The other chunk of his offense results from shots at the rim.

Ariza demonstrates his experience on drives by making the right passes and not turning the ball over too much. Last year, he averaged six drives per game – more than any Blazers player not named Lillard or McCollum – and passed on just short of half of them. Despite the frequent decision to pass, his turnover rate remained at a tolerable 6.9%.

Lillard and McCollum rarely get open three-point opportunities not off the dribble…or even at all. Having Ariza occasionally penetrate the lane and make a reliable kick out pass provides the team’s best shooters with high-percentage looks.

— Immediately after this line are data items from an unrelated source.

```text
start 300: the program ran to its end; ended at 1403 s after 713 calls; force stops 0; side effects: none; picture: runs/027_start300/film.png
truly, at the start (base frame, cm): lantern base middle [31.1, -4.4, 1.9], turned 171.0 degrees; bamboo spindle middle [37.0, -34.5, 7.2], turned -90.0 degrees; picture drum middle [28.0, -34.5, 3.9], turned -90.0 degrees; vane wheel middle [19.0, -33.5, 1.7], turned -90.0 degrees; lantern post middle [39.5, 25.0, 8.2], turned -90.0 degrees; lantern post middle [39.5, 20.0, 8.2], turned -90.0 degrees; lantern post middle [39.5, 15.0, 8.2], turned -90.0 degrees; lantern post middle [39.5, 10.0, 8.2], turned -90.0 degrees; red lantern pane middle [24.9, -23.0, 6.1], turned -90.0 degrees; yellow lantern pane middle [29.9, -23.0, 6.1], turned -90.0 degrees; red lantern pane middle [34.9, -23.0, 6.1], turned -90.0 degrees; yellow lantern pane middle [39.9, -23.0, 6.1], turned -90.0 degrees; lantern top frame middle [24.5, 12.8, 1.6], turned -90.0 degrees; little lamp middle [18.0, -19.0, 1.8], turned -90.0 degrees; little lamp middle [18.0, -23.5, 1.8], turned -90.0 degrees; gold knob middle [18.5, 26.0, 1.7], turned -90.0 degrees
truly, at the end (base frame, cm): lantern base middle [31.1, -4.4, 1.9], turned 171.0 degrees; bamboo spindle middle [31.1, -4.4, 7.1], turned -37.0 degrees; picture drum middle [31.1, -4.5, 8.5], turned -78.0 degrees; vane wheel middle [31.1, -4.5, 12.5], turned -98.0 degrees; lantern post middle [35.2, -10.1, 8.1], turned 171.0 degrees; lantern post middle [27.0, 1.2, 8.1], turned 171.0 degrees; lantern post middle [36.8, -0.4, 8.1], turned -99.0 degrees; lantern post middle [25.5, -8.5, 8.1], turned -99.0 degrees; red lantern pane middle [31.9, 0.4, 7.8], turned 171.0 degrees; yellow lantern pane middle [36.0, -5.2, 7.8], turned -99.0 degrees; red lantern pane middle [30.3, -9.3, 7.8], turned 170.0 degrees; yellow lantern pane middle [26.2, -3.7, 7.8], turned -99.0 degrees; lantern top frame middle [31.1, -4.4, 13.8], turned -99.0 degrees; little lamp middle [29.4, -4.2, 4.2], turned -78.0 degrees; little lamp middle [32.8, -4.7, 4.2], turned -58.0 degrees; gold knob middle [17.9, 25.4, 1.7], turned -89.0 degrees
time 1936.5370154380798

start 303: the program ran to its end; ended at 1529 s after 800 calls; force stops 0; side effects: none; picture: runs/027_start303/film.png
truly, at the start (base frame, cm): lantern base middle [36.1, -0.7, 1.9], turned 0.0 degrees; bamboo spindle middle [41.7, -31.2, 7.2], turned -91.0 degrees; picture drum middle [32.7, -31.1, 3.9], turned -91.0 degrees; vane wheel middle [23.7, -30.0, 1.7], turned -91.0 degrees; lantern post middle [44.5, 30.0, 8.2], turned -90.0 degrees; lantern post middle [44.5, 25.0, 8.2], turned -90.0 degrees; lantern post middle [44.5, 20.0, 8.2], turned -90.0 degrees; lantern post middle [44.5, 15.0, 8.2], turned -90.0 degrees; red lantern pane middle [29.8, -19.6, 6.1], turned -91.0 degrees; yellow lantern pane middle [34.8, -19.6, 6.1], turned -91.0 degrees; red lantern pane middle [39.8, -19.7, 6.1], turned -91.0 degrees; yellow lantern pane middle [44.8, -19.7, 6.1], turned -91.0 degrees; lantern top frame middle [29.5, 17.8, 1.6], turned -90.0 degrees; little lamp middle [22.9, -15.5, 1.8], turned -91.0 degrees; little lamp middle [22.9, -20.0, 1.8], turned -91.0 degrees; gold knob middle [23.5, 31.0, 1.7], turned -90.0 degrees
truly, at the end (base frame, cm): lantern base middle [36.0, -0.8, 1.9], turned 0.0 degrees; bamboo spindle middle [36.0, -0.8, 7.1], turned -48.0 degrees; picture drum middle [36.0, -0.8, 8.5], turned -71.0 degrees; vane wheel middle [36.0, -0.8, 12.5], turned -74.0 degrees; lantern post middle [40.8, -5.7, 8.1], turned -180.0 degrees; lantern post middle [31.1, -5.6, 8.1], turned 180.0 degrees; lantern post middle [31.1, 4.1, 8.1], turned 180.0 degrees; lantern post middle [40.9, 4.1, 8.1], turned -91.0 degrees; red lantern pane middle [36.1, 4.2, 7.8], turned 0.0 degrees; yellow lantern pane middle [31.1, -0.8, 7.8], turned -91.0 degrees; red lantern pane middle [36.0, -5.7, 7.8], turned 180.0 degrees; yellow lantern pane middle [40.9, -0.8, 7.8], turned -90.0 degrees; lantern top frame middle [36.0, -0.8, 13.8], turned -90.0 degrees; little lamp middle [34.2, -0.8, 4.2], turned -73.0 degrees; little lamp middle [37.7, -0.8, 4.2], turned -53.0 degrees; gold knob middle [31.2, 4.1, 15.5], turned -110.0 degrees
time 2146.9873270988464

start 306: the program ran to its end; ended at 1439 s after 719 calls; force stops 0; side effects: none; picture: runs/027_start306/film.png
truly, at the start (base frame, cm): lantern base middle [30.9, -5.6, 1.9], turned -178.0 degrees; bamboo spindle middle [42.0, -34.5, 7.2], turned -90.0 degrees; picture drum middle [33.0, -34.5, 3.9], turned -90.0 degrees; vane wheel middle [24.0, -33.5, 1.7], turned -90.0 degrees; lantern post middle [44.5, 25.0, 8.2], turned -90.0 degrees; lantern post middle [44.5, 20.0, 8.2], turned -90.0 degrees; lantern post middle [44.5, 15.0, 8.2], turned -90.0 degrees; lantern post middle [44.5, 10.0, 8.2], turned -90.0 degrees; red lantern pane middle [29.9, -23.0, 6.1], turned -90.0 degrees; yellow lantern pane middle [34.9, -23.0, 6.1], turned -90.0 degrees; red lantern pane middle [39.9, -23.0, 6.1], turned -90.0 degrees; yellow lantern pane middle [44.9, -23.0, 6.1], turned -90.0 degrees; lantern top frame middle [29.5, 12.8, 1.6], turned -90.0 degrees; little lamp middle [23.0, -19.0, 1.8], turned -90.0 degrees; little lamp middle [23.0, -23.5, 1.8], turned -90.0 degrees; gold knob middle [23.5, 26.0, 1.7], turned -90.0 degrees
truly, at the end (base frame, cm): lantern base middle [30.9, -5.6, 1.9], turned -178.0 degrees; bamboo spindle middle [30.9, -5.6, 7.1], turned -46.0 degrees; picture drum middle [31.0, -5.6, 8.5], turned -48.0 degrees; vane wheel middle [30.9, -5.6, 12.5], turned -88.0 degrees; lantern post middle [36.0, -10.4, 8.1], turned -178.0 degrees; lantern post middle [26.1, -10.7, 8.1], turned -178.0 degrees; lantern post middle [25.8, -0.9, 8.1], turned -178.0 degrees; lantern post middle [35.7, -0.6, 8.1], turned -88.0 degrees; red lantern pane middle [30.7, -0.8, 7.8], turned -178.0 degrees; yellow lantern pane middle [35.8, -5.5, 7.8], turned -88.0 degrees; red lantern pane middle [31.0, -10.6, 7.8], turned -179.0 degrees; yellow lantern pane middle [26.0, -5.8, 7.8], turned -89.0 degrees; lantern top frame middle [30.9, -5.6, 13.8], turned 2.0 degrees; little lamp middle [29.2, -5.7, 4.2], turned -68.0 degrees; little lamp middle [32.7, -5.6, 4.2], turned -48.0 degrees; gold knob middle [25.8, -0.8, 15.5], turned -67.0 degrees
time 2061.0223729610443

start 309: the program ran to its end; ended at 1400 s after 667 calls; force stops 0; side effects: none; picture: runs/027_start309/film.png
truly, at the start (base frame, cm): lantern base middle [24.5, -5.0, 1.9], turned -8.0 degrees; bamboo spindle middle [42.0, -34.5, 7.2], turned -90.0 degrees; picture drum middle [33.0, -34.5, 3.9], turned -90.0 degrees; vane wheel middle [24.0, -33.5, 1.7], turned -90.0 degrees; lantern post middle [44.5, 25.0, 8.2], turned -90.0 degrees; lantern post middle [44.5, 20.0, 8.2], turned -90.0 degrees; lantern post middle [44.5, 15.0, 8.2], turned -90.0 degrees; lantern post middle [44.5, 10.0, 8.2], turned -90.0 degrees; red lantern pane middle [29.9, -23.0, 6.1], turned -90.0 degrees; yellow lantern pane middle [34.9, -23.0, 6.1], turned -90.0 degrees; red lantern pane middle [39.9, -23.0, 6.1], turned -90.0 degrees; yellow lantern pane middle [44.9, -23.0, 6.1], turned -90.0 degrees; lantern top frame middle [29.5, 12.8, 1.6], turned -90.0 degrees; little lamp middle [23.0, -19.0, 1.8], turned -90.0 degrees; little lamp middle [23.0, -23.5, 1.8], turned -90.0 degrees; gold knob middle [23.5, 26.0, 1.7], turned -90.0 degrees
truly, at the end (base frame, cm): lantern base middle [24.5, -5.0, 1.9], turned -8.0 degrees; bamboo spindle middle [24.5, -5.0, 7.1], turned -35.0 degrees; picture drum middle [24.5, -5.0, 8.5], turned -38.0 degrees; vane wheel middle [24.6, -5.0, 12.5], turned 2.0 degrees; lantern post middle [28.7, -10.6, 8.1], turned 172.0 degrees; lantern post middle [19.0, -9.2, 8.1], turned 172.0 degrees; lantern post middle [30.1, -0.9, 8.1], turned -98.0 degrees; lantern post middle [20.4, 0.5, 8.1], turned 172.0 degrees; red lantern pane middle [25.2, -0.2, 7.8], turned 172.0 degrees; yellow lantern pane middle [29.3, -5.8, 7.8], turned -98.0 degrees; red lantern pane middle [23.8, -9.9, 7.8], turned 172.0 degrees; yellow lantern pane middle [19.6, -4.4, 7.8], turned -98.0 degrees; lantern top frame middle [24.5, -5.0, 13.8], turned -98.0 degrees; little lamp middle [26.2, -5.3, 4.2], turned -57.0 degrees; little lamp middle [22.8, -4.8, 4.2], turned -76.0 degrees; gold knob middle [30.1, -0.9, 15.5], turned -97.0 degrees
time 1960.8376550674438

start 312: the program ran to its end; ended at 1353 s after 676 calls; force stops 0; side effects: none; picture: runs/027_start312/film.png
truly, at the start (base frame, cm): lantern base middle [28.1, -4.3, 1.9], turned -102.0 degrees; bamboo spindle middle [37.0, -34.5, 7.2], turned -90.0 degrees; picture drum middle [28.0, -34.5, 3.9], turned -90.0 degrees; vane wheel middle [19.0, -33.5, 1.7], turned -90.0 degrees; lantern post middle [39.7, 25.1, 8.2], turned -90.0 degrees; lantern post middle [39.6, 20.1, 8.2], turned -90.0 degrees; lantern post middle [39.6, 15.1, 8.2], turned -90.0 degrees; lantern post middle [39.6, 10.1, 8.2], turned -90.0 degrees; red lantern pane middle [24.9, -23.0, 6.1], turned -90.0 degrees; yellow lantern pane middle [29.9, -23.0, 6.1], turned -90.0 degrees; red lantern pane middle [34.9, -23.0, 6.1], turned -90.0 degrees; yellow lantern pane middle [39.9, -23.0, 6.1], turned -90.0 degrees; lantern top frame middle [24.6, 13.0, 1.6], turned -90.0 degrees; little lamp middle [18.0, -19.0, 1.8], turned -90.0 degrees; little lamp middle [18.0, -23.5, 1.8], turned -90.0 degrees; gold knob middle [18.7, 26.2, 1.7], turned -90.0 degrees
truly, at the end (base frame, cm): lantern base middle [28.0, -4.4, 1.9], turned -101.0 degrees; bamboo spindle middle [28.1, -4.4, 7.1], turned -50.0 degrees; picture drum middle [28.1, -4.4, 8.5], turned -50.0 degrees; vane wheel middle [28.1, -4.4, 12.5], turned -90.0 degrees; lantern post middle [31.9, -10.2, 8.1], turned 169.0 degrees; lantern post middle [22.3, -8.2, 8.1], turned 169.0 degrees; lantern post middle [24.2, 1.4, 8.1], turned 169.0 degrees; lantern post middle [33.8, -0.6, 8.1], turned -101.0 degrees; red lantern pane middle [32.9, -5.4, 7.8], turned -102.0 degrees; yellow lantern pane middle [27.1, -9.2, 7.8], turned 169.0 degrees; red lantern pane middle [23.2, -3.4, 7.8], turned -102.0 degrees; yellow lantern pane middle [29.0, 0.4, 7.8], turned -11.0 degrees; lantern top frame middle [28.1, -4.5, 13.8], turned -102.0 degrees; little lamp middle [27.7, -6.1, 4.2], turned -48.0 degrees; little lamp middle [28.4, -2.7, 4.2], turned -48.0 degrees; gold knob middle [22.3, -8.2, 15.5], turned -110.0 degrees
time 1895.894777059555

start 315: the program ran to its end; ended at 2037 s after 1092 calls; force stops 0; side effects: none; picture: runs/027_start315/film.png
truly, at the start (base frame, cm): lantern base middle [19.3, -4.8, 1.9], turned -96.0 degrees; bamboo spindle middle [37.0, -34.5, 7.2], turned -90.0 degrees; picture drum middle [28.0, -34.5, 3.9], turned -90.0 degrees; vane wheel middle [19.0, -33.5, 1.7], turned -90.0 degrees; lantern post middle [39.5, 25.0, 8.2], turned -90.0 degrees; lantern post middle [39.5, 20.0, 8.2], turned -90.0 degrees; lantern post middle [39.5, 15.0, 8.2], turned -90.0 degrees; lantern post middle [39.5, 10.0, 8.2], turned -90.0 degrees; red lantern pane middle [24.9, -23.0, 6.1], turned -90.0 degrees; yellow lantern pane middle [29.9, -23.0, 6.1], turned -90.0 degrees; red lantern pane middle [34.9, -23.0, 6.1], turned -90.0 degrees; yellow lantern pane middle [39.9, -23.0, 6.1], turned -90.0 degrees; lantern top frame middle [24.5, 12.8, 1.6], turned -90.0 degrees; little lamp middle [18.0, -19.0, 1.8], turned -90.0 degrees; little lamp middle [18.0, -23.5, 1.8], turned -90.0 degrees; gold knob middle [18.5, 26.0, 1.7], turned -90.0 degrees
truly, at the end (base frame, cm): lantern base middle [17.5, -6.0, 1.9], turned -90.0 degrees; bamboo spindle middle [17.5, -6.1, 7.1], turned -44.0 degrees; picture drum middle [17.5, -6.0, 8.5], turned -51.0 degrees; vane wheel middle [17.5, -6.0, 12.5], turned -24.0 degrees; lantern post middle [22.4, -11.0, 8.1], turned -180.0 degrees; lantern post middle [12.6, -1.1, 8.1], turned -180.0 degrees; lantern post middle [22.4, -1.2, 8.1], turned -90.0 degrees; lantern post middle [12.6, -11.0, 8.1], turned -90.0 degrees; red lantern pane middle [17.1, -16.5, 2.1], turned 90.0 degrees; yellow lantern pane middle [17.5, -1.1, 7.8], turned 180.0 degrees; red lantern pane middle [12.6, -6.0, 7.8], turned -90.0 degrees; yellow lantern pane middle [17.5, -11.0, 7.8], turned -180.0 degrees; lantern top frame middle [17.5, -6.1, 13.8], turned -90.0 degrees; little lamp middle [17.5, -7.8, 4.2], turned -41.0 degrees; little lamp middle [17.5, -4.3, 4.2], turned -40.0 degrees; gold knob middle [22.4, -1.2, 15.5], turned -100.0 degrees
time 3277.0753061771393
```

The Blazers need a dependable floor-spacing wing and a player who understands his role as the fourth or fifth banana on offense. Ariza has history as a guy who loiters in the corner and can make the right judgements with the ball in his hands. Not to mention he’s 6-foot-8.

There’s still a chance Portland makes another trade and Ariza barely suits up for Portland, and there’s a chance he doesn’t return next season as a money-saving option for the organization. But on paper, the veteran forward can add a belated dimension to this Blazers team pushing for a spot in the playoffs.